Modelling of solid oxide steam electrolyser: Impact of the operating conditions on hydrogen production

A 2D multi-physic in-house-model has been developed to analyse the performances of Solid Oxide Electrolysis Cell (SOEC) stack. This model encompasses a combined electrochemical and thermal description of the electrolyser. An analytical solution for multi-species diffusion across the porous cathode has been implemented in the model. This numerical tool is useful to provide all the important parameters of the stack operation: distribution of temperature, heat fluxes, local current densities, gas concentrations and overpotentials.Simulations show that thermal equilibrium of the stack is strongly dependant on radiative heat losses, whereas convective heat transfers are limited. In the exothermic operation mode, the cell warming depends on the radiation efficiency.A parametric study has been carried out to analyse SOEC irreversible losses. It is found that the anode activation overpotential is significant, whereas the polarisation due to the cathode activation remains much more limited.

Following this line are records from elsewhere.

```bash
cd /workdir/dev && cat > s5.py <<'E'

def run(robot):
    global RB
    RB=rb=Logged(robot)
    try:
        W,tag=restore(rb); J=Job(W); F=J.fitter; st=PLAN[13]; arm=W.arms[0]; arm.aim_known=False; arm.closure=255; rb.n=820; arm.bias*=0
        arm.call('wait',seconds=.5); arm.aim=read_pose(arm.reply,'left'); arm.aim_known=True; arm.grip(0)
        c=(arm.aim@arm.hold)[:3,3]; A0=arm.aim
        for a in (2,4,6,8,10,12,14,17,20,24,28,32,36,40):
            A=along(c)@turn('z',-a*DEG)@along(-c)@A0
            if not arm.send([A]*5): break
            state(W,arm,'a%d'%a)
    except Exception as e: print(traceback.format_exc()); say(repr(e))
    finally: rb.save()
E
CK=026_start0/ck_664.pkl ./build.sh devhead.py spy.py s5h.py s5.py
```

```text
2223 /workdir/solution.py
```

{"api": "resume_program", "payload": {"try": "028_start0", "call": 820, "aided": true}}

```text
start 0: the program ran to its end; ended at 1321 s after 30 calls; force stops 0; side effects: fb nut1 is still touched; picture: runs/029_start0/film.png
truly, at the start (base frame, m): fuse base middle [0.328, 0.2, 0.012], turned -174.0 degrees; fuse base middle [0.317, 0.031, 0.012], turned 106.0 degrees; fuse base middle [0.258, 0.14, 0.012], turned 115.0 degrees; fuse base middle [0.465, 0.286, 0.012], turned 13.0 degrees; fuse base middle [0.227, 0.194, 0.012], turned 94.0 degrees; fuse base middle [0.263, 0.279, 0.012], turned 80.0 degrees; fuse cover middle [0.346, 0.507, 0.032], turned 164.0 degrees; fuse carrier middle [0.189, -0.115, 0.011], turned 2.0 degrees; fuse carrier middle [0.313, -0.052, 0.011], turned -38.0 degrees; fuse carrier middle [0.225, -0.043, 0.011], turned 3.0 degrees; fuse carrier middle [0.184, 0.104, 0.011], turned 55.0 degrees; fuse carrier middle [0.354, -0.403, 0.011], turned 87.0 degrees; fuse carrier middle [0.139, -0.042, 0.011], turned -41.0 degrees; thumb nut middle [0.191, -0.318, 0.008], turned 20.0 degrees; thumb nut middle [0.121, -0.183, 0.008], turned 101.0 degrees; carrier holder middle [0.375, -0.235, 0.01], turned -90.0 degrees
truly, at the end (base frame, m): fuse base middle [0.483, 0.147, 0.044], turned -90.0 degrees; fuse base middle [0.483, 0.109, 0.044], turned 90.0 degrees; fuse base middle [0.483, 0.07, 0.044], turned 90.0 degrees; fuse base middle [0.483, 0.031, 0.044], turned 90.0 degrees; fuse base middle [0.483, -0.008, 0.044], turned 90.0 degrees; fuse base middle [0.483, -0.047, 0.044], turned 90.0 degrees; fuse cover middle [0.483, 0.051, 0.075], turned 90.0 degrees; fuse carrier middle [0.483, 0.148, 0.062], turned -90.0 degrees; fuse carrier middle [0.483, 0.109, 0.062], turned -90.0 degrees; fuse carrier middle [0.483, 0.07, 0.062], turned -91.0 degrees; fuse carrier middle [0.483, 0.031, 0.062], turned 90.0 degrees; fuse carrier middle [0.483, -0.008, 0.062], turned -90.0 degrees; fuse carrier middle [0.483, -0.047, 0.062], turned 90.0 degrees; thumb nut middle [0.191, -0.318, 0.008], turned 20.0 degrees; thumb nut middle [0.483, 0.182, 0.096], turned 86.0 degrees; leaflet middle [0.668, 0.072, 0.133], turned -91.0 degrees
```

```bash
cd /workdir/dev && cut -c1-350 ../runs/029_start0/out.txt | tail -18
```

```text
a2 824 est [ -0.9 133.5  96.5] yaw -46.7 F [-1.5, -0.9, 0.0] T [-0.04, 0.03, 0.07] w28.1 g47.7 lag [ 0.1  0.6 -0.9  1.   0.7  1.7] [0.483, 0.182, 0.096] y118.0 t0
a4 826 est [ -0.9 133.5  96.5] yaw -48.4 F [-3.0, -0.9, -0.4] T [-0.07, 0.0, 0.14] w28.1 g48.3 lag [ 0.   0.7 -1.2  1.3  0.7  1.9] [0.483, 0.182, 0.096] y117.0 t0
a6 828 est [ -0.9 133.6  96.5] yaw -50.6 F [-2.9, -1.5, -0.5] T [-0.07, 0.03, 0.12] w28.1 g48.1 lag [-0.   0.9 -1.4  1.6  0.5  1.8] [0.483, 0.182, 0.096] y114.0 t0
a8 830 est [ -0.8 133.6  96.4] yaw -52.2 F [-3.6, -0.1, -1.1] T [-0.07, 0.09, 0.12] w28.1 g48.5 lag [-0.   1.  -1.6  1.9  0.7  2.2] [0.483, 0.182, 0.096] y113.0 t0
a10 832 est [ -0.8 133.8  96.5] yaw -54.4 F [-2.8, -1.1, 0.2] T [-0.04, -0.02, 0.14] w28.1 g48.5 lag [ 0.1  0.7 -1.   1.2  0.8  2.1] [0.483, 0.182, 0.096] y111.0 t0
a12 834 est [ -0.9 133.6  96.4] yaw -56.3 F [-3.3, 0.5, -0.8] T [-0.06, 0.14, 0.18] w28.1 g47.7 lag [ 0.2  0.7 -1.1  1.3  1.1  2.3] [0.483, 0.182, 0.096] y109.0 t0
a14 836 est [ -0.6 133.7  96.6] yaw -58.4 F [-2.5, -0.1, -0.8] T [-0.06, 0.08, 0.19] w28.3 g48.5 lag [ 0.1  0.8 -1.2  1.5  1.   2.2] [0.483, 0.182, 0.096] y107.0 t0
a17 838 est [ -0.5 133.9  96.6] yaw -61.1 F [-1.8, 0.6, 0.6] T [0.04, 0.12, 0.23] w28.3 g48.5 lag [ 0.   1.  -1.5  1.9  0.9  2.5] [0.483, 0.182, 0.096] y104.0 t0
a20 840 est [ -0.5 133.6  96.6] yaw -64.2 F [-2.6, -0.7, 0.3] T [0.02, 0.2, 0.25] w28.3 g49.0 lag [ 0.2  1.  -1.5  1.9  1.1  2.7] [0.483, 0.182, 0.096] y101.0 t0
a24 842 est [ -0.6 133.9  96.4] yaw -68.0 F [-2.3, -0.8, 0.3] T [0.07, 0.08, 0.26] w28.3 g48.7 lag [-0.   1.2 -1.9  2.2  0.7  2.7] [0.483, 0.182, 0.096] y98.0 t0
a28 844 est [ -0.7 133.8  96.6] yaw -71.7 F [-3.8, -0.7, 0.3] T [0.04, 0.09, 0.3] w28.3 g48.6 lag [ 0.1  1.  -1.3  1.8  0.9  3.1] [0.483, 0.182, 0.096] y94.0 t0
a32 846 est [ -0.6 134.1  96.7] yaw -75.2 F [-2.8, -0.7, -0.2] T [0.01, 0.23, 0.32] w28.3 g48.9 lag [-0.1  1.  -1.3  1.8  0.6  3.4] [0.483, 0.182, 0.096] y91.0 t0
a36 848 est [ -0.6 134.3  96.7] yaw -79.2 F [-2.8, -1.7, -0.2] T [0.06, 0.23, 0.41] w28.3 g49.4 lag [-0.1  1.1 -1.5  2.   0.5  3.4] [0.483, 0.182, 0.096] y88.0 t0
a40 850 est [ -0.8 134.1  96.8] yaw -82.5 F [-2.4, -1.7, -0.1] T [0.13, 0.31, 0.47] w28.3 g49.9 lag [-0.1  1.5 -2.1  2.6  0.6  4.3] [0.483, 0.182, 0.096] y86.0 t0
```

Anode concentration overpotentials are found to be insignificant whatever the operating condition. Cathode concentration overpotentials are found to be moderate in the case of Electrolyte Supported Cell (ESC), while they can increase drastically with current density in the case of Cathode Supported Cell (CSC). Addition of diluent gases into the H2, H2O mixture is found to increase the concentration overpotentials.